Is social media the next big thing in nonprofit fundraising?

Illustration by Roy Scott.
Illustration by Roy Scott.

She was scrolling through her Facebook feed when Dr. Kelley Malcolm ’16, ’10 noticed a friend’s post looking for people to sponsor her in an Alzheimer’s Association fundraising walk in honor of her late father. Malcolm, an MS in Nonprofit Management and PhD in Public Policy and Administration graduate, did sponsor her friend—but she says for her that was the exception and not the rule.

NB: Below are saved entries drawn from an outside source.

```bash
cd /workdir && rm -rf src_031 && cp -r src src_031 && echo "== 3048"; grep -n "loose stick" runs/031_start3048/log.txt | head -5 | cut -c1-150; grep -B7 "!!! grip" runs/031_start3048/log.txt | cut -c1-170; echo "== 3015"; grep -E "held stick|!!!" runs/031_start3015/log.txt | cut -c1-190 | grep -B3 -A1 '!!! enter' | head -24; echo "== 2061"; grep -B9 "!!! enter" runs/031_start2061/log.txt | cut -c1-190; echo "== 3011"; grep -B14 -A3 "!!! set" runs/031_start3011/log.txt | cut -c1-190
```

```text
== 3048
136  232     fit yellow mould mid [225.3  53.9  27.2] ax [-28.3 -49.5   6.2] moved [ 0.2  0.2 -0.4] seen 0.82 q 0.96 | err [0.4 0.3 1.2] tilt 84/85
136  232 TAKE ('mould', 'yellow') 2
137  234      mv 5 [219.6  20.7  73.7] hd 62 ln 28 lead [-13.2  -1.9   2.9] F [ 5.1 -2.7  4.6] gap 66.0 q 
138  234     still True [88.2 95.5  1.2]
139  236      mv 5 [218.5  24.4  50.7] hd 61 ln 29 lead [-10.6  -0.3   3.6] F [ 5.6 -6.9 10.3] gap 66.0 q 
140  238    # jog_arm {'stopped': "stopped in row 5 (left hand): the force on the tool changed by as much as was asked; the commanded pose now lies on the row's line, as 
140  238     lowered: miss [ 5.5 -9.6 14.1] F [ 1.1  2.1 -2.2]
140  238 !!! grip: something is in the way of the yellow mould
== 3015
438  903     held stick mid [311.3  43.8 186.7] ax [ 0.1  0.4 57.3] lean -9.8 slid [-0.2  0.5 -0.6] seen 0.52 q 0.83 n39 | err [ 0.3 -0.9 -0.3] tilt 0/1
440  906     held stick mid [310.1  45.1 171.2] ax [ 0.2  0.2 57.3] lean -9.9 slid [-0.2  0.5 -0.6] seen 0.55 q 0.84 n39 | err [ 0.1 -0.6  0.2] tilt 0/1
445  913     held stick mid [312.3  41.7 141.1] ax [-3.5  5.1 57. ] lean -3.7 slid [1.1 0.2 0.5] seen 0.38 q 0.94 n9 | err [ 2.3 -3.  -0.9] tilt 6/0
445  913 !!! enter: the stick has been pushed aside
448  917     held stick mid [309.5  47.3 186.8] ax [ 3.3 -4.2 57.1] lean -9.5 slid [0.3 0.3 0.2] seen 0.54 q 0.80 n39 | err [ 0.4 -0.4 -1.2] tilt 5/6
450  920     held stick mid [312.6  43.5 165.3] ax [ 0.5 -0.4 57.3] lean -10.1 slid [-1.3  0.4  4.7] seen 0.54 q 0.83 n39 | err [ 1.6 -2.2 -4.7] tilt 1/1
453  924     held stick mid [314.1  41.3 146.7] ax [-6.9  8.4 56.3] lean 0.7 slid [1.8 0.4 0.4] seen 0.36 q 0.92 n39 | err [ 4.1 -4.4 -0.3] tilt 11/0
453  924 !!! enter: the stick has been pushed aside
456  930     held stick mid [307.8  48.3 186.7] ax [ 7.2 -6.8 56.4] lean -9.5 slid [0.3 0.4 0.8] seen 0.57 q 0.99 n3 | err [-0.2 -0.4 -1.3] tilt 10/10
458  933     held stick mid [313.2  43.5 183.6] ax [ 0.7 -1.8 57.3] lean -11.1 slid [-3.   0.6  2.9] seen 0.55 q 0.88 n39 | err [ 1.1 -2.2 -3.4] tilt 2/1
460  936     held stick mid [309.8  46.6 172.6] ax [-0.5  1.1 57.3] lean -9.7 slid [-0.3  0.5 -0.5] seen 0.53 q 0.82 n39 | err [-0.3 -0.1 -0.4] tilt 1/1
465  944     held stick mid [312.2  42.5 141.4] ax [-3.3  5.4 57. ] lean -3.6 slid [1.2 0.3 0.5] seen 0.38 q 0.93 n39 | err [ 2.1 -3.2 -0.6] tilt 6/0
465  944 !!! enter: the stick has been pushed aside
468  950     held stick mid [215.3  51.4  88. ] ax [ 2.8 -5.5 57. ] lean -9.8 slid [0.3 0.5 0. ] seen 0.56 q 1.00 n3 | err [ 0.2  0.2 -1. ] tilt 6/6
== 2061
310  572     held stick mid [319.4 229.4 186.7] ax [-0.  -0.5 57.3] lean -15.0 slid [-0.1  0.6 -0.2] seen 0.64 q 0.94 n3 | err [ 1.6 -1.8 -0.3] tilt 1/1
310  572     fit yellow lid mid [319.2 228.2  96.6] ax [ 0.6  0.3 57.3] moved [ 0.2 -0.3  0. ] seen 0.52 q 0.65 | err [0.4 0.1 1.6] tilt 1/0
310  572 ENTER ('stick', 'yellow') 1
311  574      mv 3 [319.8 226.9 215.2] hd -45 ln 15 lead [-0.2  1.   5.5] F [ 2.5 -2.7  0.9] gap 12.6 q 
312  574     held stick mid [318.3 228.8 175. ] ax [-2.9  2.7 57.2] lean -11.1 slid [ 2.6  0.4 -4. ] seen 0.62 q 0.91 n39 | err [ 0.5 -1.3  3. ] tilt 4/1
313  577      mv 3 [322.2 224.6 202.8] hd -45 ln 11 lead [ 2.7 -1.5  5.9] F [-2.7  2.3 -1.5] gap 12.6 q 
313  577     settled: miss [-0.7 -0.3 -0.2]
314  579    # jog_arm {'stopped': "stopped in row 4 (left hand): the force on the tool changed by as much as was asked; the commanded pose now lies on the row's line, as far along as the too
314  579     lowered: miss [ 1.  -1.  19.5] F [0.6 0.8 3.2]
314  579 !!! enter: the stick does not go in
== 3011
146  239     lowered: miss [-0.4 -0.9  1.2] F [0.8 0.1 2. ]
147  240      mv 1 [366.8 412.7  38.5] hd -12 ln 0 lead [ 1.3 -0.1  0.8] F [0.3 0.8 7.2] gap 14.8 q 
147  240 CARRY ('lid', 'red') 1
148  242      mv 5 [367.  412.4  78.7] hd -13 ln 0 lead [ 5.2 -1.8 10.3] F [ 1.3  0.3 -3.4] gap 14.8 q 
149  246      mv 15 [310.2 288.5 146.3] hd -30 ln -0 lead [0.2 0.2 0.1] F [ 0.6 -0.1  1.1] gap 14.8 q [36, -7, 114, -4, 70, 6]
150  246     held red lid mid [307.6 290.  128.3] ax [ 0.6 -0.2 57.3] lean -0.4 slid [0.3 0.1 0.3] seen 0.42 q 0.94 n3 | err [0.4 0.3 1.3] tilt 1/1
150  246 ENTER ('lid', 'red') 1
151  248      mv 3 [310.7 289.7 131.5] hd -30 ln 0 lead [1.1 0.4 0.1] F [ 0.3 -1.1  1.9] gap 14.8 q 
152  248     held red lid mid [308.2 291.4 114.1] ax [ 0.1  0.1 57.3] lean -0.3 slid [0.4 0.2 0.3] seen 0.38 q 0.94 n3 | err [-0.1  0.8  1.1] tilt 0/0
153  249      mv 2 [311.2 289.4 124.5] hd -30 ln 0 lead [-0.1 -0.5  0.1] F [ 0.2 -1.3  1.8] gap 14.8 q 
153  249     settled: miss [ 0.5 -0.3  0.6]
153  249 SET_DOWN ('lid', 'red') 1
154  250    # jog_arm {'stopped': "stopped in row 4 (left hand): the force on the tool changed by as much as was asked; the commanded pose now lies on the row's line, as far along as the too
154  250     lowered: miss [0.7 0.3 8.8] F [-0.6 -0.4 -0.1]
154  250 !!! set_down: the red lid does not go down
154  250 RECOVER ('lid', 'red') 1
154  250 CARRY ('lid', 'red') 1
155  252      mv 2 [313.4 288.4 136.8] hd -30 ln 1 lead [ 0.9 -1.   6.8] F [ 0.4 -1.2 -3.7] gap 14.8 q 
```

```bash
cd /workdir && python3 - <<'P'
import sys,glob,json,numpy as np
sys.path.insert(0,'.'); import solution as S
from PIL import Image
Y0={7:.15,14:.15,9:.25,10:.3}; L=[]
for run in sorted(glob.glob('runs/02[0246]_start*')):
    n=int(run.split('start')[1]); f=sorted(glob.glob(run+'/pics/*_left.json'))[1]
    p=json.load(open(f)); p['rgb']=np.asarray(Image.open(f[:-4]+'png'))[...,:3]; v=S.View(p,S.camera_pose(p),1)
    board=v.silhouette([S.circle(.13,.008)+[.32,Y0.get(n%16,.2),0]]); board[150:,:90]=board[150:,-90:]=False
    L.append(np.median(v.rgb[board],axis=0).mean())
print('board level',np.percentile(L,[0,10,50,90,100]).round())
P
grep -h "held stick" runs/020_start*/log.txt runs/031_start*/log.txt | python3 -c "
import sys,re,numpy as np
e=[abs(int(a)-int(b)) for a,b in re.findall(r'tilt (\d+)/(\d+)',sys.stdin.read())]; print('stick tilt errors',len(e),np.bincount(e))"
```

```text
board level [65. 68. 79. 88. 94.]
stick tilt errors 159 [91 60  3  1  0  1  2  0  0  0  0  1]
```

“When I see a fundraising appeal directly from a nonprofit organization on social media, I don’t feel compelled to donate,” she says. “But when it’s a personal connection who’s raising the money and I know why that cause is important to him or her, then I’ll donate.”

Malcolm, who has worked in fundraising for several nonprofits over the course of her 15-year career, believes she’s not alone in needing that personal connection. She got the inspiration for her dissertation, which focused on the effect of social media on nonprofit organizations’ fundraising efforts, when she was recruited by the Parkinson’s Foundation to start a new fundraising walk event. As part of the project, she was responsible for creating and managing social media event pages.

“I understood that a presence on social media was an integral part of fundraising, but I wondered if it really helps raise money,” Malcolm says. She soon discovered that few people had studied the issue and there were very few organizations that claimed they could track donation revenue raised through social media campaigns.

“For the most part, people weren’t clicking through to the donation page from social media posts that came directly from the organization,” Malcolm says. “I studied the Pediatric Brain Tumor Foundation in 2015 and found that, while their social media posts at that time did bring in registrations and volunteers for their walk event, the posts did not raise a lot of money.”

Kelley Malcolm
Dr. Kelley Malcolm ’16, ’10.

Malcolm believes that’s because people are less likely to donate when they don’t have a personal connection to the cause, the person, or the organization soliciting the donation. On the other hand, Facebook announced in November 2018 that more than 20 million people have helped raise $1 billion for nonprofits and personal causes since the feature launched in 2015. More than 1 million nonprofits in 19 countries can now receive donations directly through Facebook. These donations often come from friends in honor of the birthday of the person who posts the appeal, creating the personal tie Malcolm says is essential.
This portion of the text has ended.